My Grandfather lived seventeen months after Nannie. I was the last to speak to him. My father had gone to Washington DC for a wedding and had asked me to call Granddaddy to check on him on Thursday. My uncle was to be there later that day. Granddaddy had had the flu and had been pretty sick. When I spoke to him, I had reminded him to be sure and drive some Gator-Aid to stay hydrated.
My uncle didn’t arrive on Thursday. He came in on Saturday instead.
Shortly after I spoke to Granddaddy, he must have had an accident and was going to take a shower to clean up. Before he got into the shower, he must have started to vomit and tried to hold it in to keep from getting it all over. In doing so, he aspirated some of it.
My uncle found him, naked and slumped over the daybed in the den in a prayer like position. He had the phone in his hand.
My only solace was that I had helped him prepare for this moment. I know Nannie came for him and took him away quickly.

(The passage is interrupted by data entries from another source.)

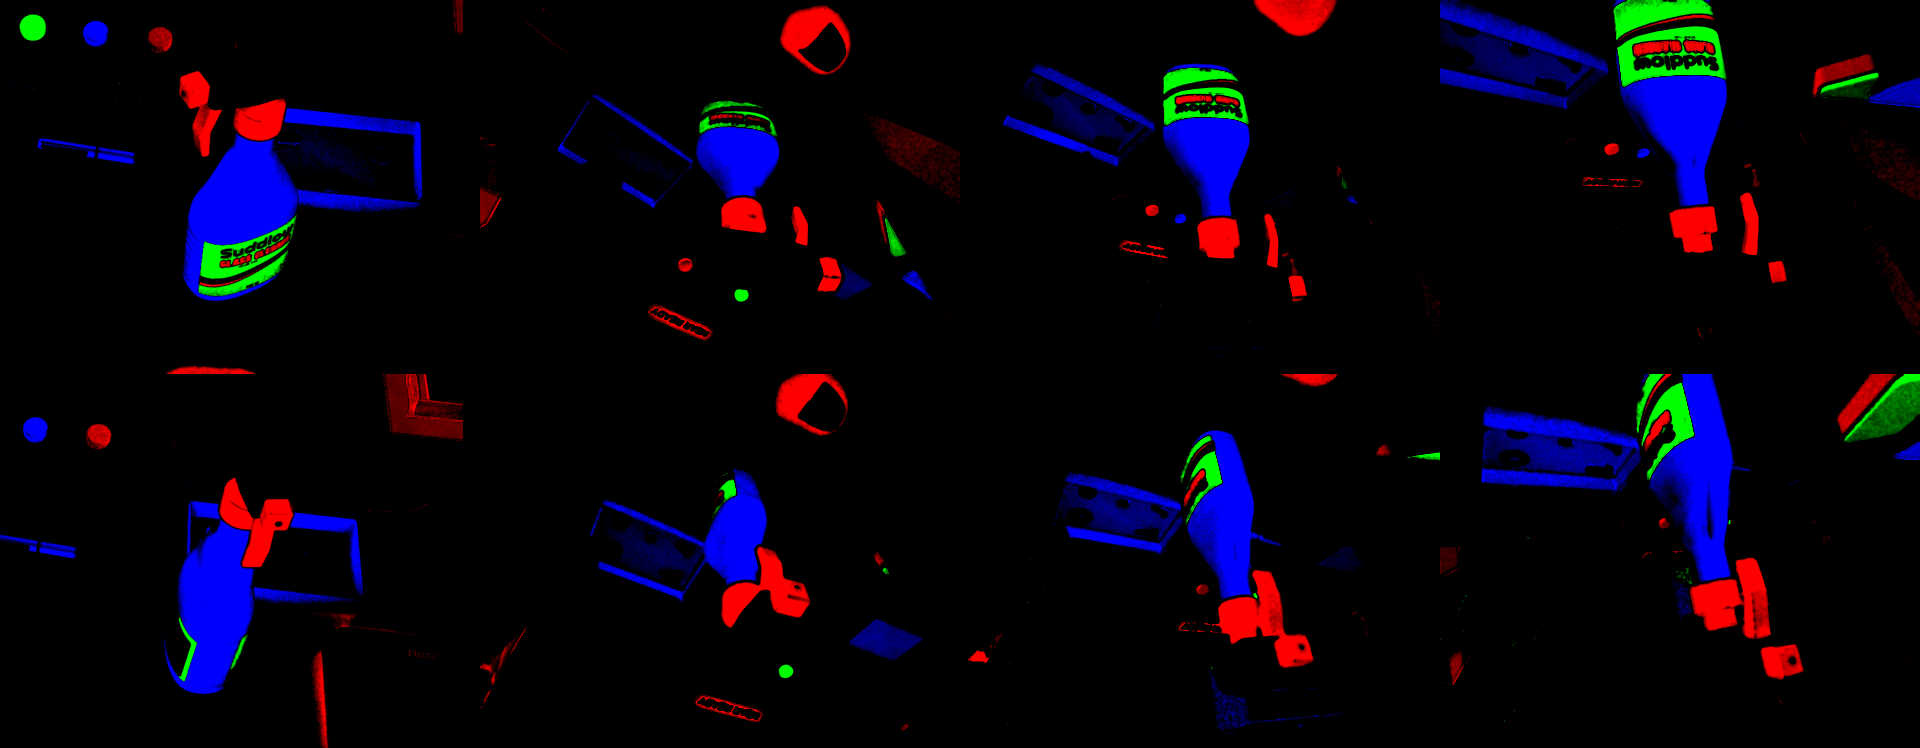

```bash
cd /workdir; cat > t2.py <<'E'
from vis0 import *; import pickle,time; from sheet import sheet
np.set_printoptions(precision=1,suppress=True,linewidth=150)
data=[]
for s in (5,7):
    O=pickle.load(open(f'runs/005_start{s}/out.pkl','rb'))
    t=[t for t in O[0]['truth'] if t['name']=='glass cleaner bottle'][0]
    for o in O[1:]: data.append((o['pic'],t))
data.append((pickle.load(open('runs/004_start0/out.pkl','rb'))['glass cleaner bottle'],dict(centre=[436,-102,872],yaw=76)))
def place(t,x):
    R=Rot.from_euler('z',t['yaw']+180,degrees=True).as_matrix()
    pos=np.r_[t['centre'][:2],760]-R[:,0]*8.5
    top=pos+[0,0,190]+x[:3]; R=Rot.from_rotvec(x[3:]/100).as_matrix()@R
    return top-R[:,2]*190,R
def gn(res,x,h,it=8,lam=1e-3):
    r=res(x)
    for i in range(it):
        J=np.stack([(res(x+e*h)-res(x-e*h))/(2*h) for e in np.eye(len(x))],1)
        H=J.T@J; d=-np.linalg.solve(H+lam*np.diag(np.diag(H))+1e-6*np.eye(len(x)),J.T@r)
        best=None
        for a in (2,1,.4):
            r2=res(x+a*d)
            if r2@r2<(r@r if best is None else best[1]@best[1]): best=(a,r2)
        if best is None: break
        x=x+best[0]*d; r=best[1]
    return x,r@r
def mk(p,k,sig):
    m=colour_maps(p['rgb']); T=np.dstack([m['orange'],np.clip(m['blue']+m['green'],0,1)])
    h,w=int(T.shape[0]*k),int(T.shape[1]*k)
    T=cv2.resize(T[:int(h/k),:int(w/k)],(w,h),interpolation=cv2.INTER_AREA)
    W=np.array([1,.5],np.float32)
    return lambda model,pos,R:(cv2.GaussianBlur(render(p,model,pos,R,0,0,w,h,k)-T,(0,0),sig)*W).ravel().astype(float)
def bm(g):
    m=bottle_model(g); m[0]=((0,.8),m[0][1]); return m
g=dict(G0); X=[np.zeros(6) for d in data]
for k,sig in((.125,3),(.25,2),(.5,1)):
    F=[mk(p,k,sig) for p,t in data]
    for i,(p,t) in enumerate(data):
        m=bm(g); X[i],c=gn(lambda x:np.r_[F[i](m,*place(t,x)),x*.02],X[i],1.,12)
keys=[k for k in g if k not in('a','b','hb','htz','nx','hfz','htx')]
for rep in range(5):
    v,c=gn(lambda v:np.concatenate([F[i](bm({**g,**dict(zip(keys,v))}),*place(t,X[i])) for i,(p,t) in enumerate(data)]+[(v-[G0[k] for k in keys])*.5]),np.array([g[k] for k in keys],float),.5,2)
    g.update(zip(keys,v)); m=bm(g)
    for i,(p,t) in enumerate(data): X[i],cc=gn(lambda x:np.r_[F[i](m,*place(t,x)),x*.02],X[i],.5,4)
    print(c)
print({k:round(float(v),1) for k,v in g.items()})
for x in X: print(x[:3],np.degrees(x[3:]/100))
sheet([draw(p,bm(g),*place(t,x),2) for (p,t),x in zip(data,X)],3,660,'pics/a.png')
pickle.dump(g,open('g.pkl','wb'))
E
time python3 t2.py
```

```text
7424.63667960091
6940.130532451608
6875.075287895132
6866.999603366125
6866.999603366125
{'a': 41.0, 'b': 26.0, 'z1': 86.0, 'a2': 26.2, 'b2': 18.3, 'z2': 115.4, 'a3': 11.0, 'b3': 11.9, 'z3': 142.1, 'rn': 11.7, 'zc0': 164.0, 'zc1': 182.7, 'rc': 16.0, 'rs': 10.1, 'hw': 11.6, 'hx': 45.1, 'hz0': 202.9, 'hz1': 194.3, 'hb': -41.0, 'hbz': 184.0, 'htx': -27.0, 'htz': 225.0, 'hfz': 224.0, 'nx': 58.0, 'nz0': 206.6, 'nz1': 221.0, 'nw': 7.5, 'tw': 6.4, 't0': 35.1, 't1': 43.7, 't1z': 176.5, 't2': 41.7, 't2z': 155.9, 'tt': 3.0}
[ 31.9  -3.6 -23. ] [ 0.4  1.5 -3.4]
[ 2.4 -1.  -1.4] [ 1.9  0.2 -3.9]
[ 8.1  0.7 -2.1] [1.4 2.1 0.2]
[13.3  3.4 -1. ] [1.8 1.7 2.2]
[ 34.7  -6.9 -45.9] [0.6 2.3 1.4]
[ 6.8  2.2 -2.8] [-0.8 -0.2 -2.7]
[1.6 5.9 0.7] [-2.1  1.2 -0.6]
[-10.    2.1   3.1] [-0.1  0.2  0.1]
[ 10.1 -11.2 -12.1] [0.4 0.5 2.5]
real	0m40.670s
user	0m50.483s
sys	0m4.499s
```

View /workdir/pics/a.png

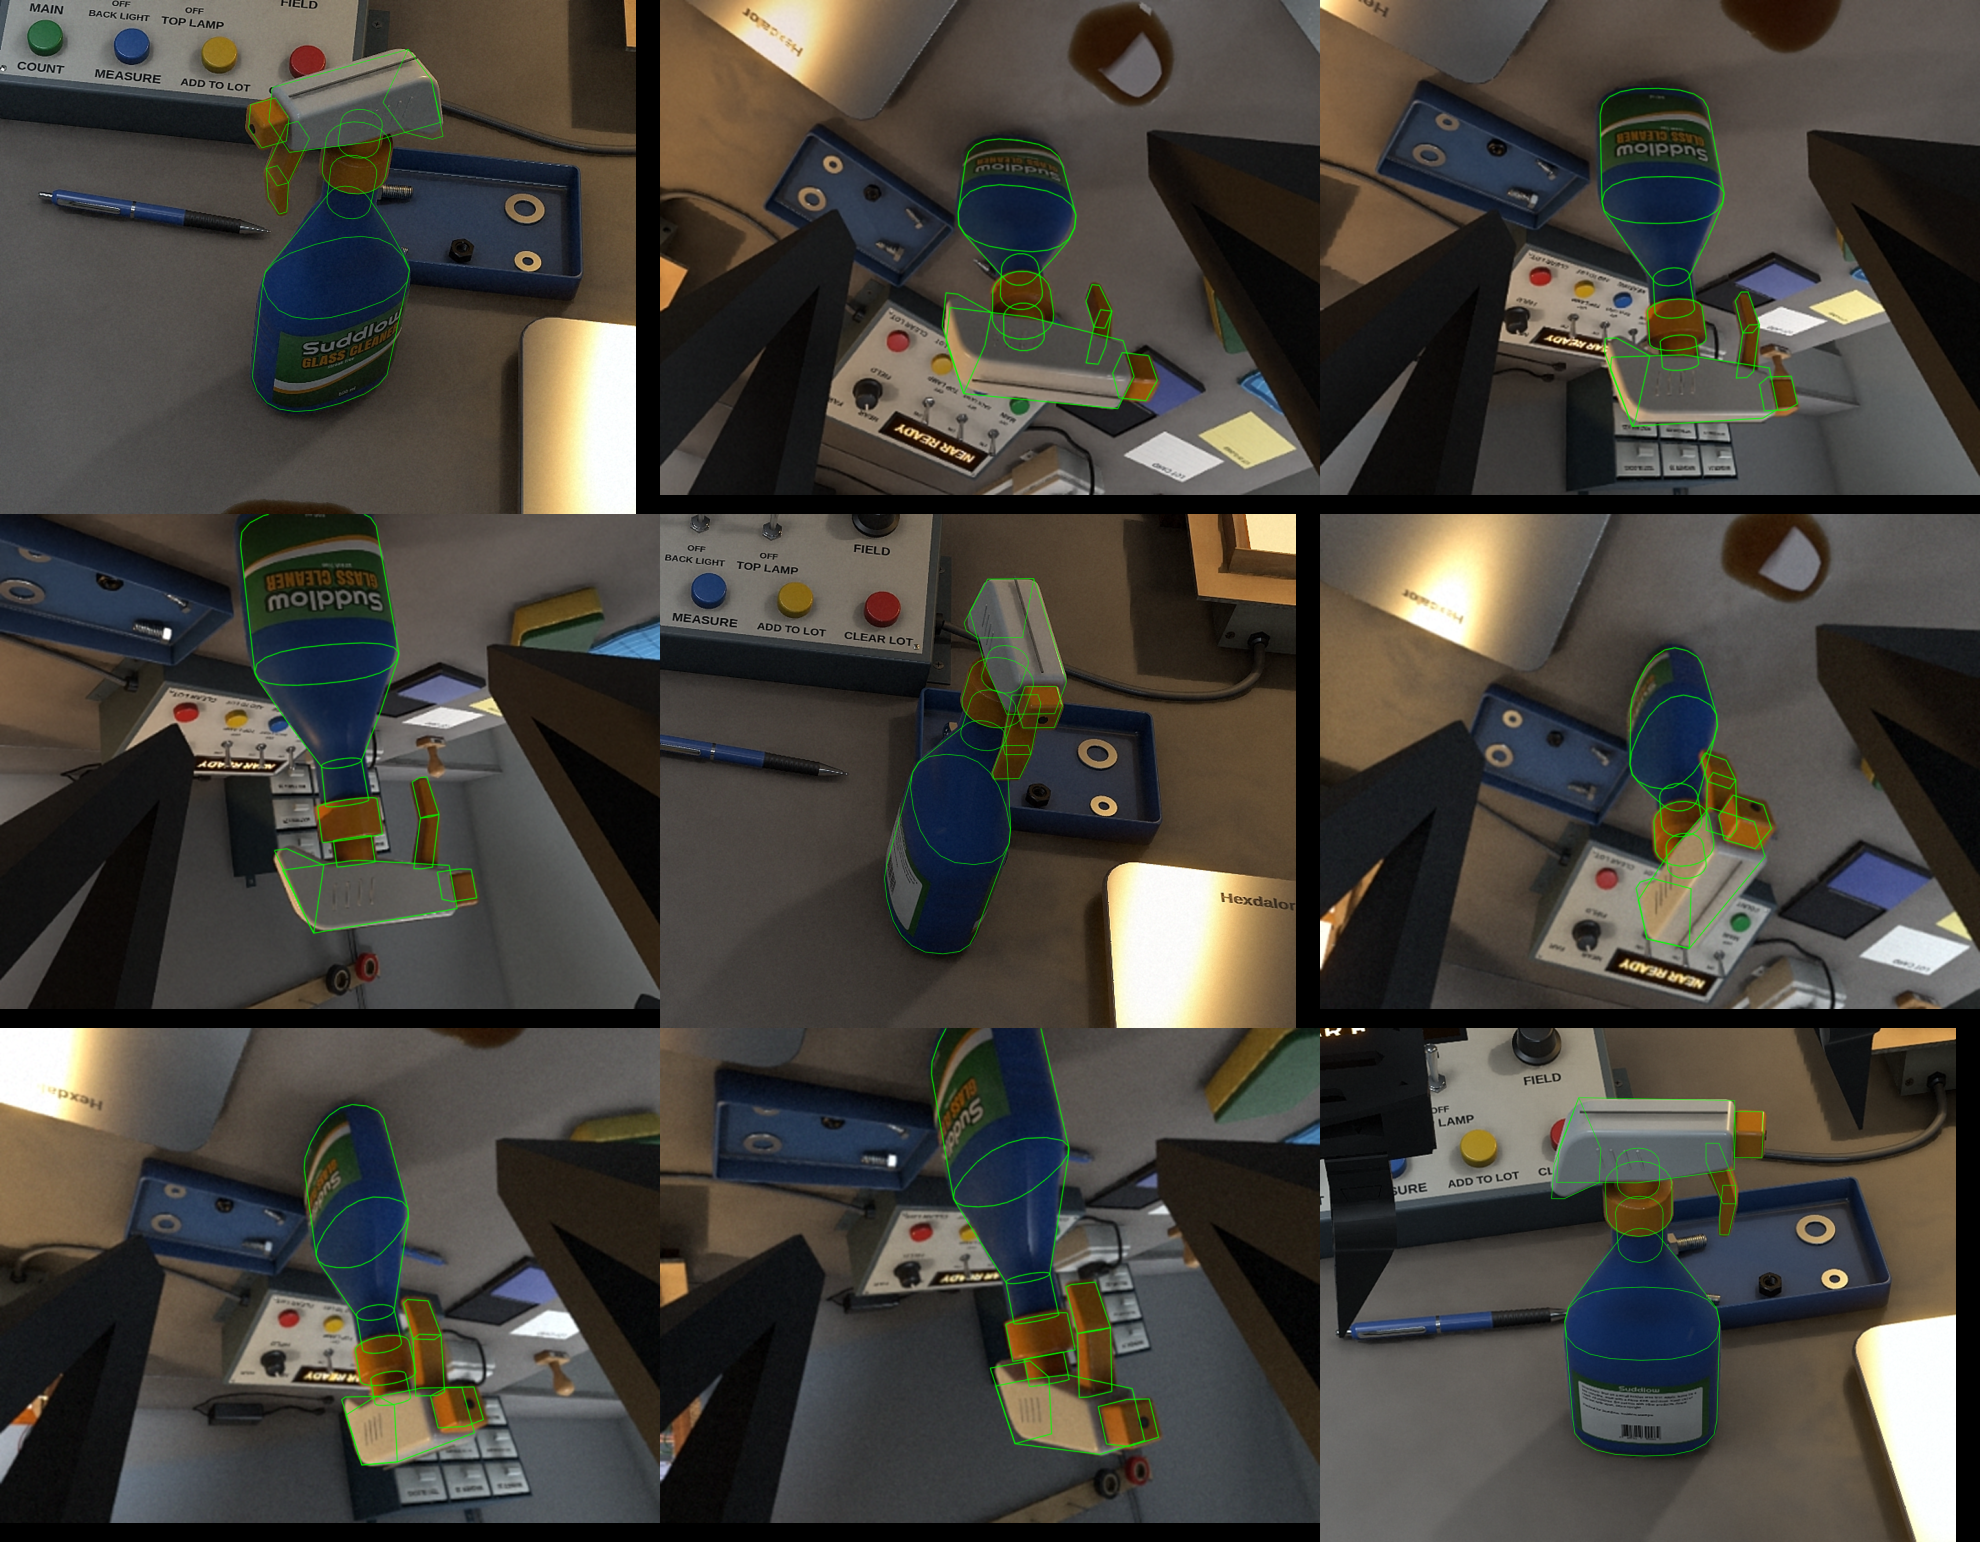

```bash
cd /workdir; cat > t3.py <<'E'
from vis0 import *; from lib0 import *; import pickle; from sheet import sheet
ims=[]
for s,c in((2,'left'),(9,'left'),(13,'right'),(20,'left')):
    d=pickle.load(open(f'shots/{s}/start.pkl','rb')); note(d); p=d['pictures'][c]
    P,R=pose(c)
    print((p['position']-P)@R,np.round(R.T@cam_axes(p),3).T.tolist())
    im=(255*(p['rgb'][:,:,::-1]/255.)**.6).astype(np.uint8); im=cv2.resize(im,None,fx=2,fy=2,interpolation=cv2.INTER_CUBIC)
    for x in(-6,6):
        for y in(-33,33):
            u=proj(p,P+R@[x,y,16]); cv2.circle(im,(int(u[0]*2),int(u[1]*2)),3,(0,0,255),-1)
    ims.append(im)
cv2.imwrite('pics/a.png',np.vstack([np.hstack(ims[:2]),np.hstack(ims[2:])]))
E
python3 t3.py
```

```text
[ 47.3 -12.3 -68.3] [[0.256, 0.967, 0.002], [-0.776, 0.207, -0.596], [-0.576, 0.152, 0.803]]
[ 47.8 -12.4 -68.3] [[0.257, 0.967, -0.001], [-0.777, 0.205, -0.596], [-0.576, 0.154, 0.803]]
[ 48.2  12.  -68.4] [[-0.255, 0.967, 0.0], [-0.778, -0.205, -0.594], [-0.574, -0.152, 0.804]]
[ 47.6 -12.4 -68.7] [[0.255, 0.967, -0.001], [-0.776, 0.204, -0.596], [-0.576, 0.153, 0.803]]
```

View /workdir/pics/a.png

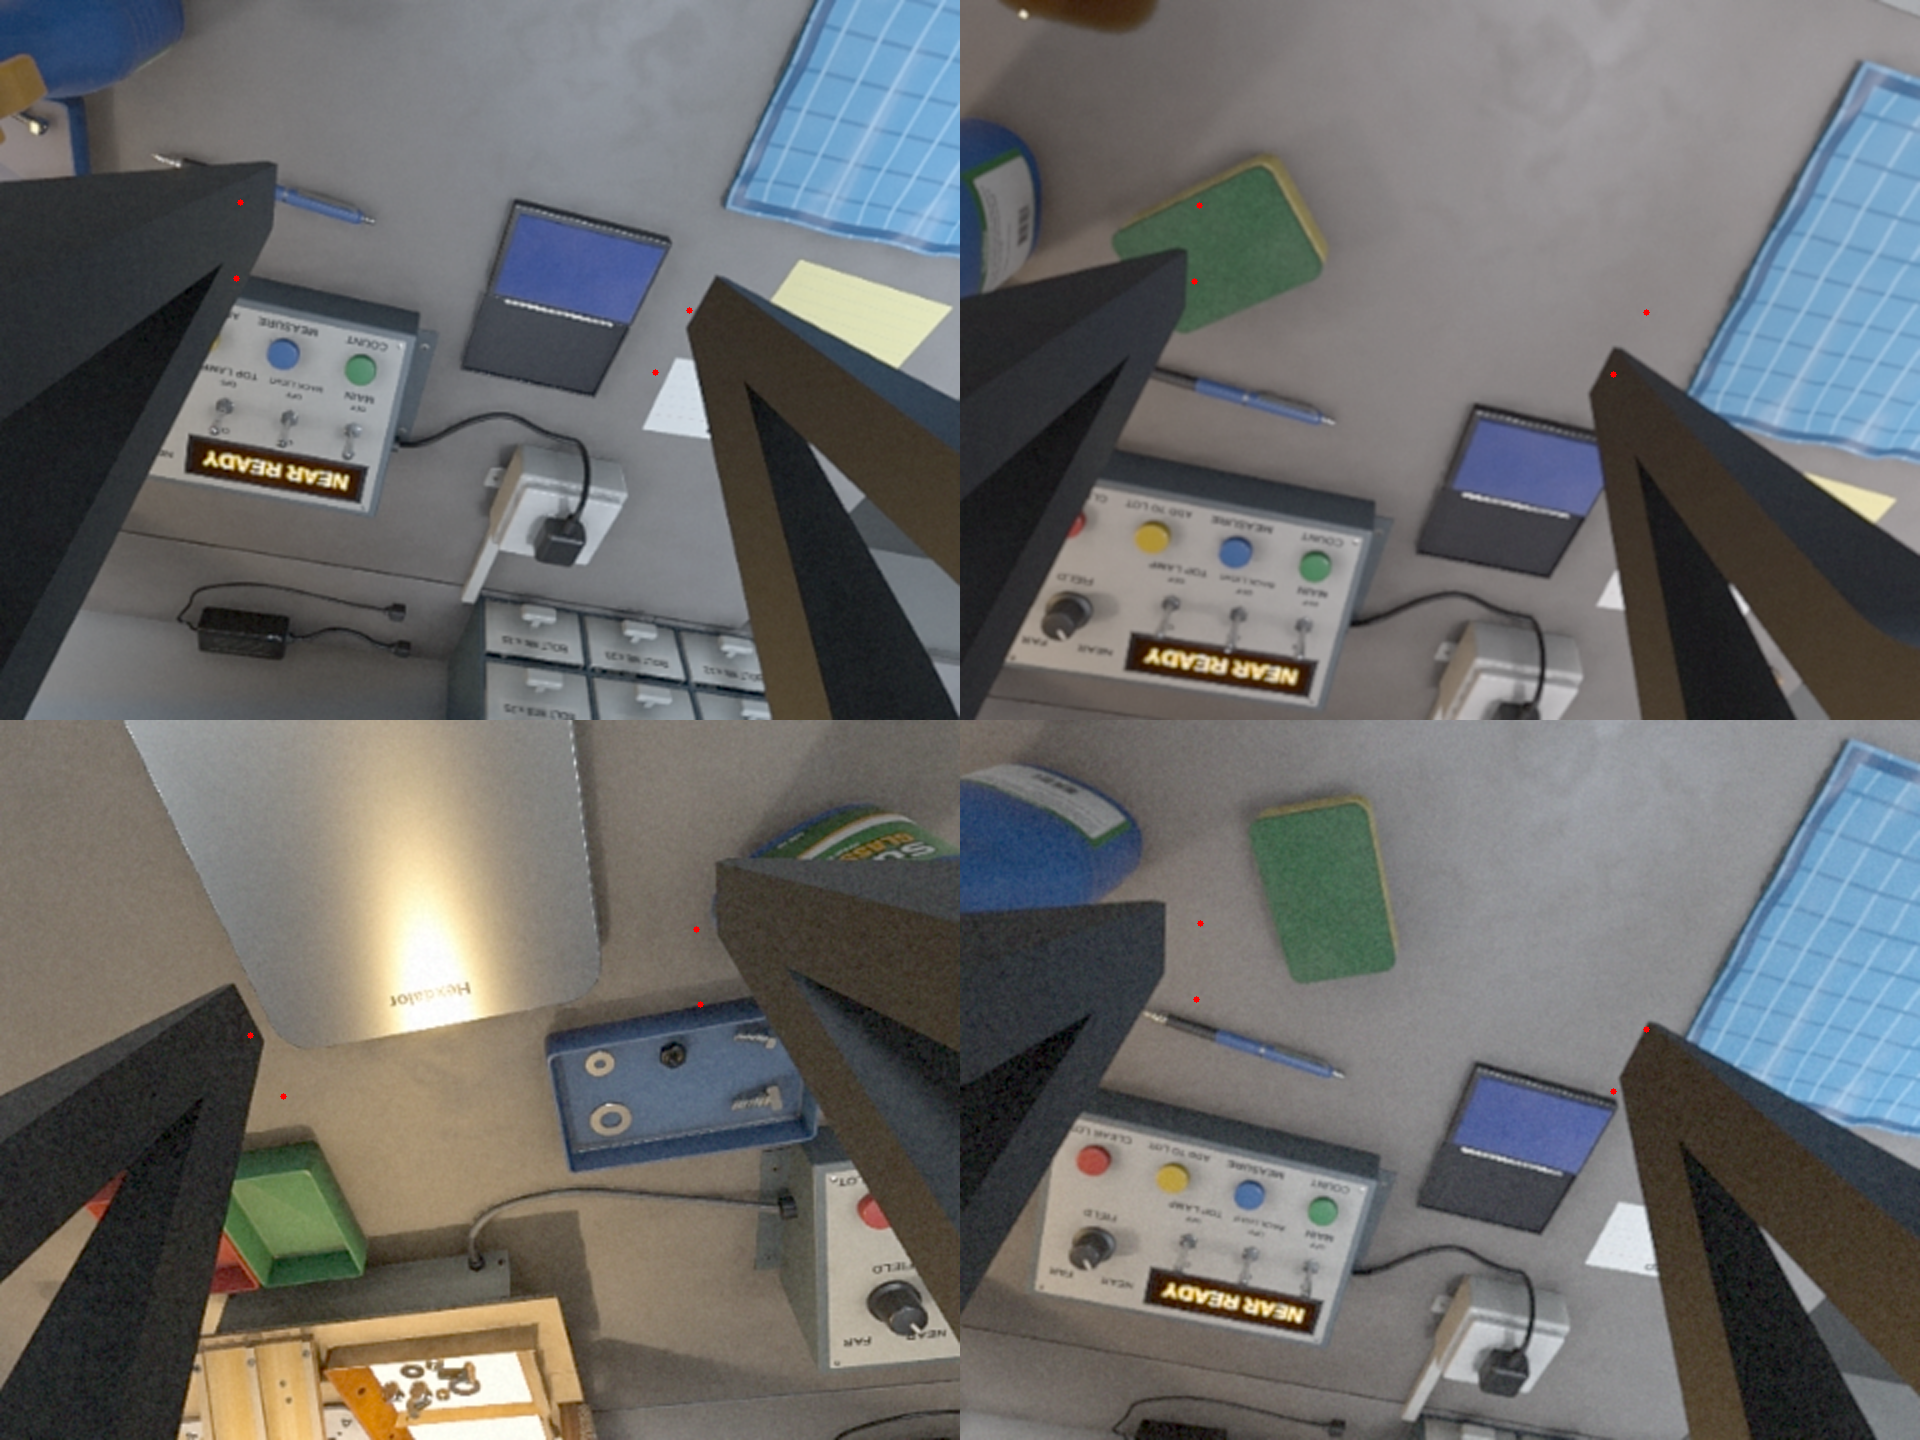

I have since realized that the wonderful dream I had had during our daughter’s birth wasn’t a dream, but a trip to heaven as well. While I didn’t die, I know the stress I was under. I think God pulled me away and like to see heaven.
So while in “90 Minutes in Heaven”, Don Piper was angry about coming back, I can’t say I share that view.
Since my Grandfather’s death, I have been able to share this experience with many people. Some who have lost a loved one and some who would later face death themselves.
I think one of the reasons I feel so connected to Belle Grove is the fact that it reminds me of heaven. There are days during the spring and summer, I have found myself wondering out into the fields of corn, wheat and soybean. I just sit there and stare at the wind blowing the soybean, making it look like waves coming in on the ocean shore. And at the blue sky with white clouds floating lazily by.
I see heaven everywhere. I see it in the sunset. I see it in the river as it floats by. I see it when a bird appears and sings out to me. I see it in a dragonfly or butterfly that will seem to magically appear to greet me.
And every time I see these things, I smile and say quietly, “Thank you God for this little reminder.”
Is Heaven Real, you better believe it is! But it’s not something that we have to wait for when we die. It is here all around us. We just fail to stop and see it.